There is no better time than now. Somebody has to jumpstart the economy and take the risk. Everybody was telling me to get it straight to OTT but I disagreed. I said it has to go to the cinema halls because when a movie goes through a theatrical release, it creates jobs. So many vendors get money, campaigns happen, agencies are hired, so hundreds of people get paid. I did not want to take the shortcut of going to the OTT and save money.

n What inspired you to write the book and then later turn it into a movie?

Varanasi is my hiding place. Whenever I am broken or down, ma Ganga holds me tight. After my father passed away, I was hiding there. I would walk around with my head and face covered, and there I met this young girl who rope-walked and she told me that she was saving money because she wanted to go to school. It touched me and right then I decided on her character and that’s when I started writing the book. Novel to screenplay to a movie, it has been a process of almost 11 years to bring it to you.

n A chef, judge on so many shows, a restaurateur, an author, a producer, a philanthropist and now a film director... how do you play so many roles and with such perfection? What’s your success mantra?

Sometimes even my folks ask me if there’s anything that I’ve not done.
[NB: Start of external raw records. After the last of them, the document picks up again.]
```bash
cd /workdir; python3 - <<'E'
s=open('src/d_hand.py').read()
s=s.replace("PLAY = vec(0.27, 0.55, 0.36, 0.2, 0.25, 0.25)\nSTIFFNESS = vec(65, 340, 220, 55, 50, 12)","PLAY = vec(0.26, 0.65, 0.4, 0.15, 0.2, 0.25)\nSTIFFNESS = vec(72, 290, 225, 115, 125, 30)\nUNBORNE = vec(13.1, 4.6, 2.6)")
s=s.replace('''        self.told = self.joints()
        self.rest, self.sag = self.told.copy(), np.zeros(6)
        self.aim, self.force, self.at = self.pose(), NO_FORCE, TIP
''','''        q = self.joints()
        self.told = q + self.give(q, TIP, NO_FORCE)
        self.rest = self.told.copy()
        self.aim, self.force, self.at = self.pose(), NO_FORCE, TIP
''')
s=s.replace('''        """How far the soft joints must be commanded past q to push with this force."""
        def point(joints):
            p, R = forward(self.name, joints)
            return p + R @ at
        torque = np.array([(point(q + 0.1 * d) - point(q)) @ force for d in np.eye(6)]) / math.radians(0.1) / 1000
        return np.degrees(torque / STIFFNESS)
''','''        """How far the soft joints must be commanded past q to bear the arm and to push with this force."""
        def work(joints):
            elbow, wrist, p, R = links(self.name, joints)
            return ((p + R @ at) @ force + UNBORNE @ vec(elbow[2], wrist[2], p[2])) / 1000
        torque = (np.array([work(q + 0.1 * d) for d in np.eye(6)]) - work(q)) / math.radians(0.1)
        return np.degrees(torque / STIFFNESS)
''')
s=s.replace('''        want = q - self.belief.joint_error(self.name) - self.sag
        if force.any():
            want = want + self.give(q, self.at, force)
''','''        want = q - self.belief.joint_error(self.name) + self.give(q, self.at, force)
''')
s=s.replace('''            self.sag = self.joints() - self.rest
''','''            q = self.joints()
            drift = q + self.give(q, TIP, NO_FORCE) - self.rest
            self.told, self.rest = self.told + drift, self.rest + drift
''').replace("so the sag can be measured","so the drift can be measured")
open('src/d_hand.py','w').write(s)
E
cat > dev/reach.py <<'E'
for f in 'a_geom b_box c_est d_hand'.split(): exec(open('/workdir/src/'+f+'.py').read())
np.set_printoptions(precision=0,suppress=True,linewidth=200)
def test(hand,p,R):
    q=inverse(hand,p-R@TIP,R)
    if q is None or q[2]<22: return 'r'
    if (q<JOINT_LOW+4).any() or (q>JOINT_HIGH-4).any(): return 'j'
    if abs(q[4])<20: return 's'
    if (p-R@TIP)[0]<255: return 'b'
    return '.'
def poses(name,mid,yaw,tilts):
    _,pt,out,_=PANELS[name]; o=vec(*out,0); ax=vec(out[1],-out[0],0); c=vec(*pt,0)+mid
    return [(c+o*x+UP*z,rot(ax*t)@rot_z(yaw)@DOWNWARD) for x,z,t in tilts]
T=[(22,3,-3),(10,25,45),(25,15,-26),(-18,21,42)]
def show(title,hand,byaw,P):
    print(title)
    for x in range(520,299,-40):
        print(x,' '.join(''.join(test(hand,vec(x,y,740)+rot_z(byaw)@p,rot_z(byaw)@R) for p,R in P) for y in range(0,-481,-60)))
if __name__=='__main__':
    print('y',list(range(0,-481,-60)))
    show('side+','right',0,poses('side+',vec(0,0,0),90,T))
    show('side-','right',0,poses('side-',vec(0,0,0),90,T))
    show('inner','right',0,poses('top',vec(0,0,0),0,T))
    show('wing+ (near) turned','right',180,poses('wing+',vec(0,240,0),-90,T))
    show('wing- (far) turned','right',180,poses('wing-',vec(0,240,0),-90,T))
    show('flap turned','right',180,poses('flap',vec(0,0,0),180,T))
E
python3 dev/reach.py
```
It is important for me to keep challenging myself and keep telling meaningful stories because I understand it’s very rare that you have a global voice that is resonated in America and back home. It could be a story of a widow who wants to play with colours or it could be the story of our langars.

n Do you fear failure?

The cross-borders work I do, it is totally hysterical but my mom keeps the entire equation right. Maybe the best thing is that she doesn’t live in America, so she doesn’t know what I do and how I survive such severe competition. Being the only person of brown skin in the fields of food, art, writing and publishing, sometimes it gets lonely and you are subjected to extreme criticism, too, but mom doesn’t know about any of it. She keeps me motivated and grounded at the same time.